The Muppets of Luppit
The Mighty Greys v. Luppit Luppit win by 5 wickets
If you have read the previous episode of this turgid melodrama you will understand that the Greys players, it has to be said, arrived at the anointed hill top fearing the worst.
That is not to say they were not in good spirits. The high quality and benign nature of this year’s intoxicants,(thanks especially to Dark Star,) meant that many Greysman had never arrived at Luppit feeling so compos mentis. There were three exceptions, Dave D, Timmy and the Chief. They were short-tempered and jittery and suffering from reverse peristalsis. I wonder, children, can you guess what they had been doing?
Biff, How Low Can You Go?
The Greys batted and we were presented with a repeat of yesterday’s piss-poor batting Biff(1), Jezzer(0), Terry(0), Timmy(5) and Zach(4) going very cheaply. Alex Feniton(12) again looked more purposeful than his team-mates but didn’t score freely. The opener from the road end was smart but he was hastily pulled from the attack after four overs to allow time for the tea to be laid out. The entire majority of the wickets were self inflicted, mistimed or ill-judged swipes at inconsistent slow bowling.

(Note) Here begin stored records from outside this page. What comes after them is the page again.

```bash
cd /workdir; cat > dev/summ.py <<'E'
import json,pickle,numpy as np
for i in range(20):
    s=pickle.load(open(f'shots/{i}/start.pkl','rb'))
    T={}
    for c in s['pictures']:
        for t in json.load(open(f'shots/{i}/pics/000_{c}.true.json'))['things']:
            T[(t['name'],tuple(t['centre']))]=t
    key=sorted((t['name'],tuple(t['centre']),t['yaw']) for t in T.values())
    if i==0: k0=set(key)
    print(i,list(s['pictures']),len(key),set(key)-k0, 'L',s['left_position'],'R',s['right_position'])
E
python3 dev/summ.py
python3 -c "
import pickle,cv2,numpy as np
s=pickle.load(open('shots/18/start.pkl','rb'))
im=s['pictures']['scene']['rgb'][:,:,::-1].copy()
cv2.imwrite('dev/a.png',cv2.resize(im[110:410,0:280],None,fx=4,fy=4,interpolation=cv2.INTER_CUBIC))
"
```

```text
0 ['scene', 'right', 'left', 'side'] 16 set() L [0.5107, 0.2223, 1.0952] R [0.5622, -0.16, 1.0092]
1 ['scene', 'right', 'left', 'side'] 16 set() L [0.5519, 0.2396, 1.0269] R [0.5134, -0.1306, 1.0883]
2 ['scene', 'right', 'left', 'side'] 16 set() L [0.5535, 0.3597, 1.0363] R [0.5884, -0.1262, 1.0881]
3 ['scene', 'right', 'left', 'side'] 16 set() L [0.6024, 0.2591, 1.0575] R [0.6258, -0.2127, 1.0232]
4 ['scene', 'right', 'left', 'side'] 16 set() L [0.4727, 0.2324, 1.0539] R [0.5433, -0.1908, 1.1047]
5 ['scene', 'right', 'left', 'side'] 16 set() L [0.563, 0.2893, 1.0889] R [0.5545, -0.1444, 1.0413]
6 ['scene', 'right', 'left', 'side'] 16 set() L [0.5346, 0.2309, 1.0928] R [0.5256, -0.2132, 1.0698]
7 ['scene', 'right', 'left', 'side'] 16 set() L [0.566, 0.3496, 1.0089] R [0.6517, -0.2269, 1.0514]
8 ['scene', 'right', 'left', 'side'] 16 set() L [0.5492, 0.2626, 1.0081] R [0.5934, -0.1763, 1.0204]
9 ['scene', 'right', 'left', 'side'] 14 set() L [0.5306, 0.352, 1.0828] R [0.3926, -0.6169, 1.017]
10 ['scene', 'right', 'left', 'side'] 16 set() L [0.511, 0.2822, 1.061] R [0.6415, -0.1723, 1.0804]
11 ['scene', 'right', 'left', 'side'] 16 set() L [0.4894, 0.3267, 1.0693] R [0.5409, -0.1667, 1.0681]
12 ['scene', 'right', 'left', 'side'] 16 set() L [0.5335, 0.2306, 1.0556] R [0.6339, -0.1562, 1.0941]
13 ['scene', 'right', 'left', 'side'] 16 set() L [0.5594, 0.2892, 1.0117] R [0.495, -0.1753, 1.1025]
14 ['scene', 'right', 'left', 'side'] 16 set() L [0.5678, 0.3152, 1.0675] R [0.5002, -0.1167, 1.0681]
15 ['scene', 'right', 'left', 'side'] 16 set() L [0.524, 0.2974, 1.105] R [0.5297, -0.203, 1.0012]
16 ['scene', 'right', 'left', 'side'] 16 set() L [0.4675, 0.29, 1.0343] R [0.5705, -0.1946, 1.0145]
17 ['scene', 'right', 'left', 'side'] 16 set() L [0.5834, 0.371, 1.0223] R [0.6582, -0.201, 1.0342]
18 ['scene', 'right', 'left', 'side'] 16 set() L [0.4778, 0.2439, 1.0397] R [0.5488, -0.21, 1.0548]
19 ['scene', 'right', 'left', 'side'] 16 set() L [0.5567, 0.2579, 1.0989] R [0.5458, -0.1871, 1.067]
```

What a relief then to witness a perfect Dave Day cameo innings. Massively missed this season at no.7, he did what he so often has done over a magnificent twelve year club career. He bolstered the innings, dragging the score up from a dismal 12- 4. True, he played and missed a few times but quickly got his pus-filled eye in and set about the mediocre bowling. When he was stumped the score was 91. Q.B.(4) had just departed a few balls earlier and The Chief was charged with nursing the inning past 100 for the first time in five? weeks. Club Chairman Tel quietly let everyone know that he would personally The Chief with the bat he was stroking, if The Chief was out trying to slog to a straight one. Your reporter arrived at wicket, blocked out the over and then turned to watch as The Chief lofted his second ball to Long On. Needless to say, our chairman gave him a sound beating*. Every cloud has a silver lining – and Ricky emerged from the weekend’s carnage unbeaten, with his wickets intact and his tea towel unbesmirched. thrash
*verification required
Hear the Greysmen cry,”Death Row!”
Embarrassment and despair meant the usual delicious Luppit spread failed to excite and it lodged somewhere half-way down the collective Grey gullet.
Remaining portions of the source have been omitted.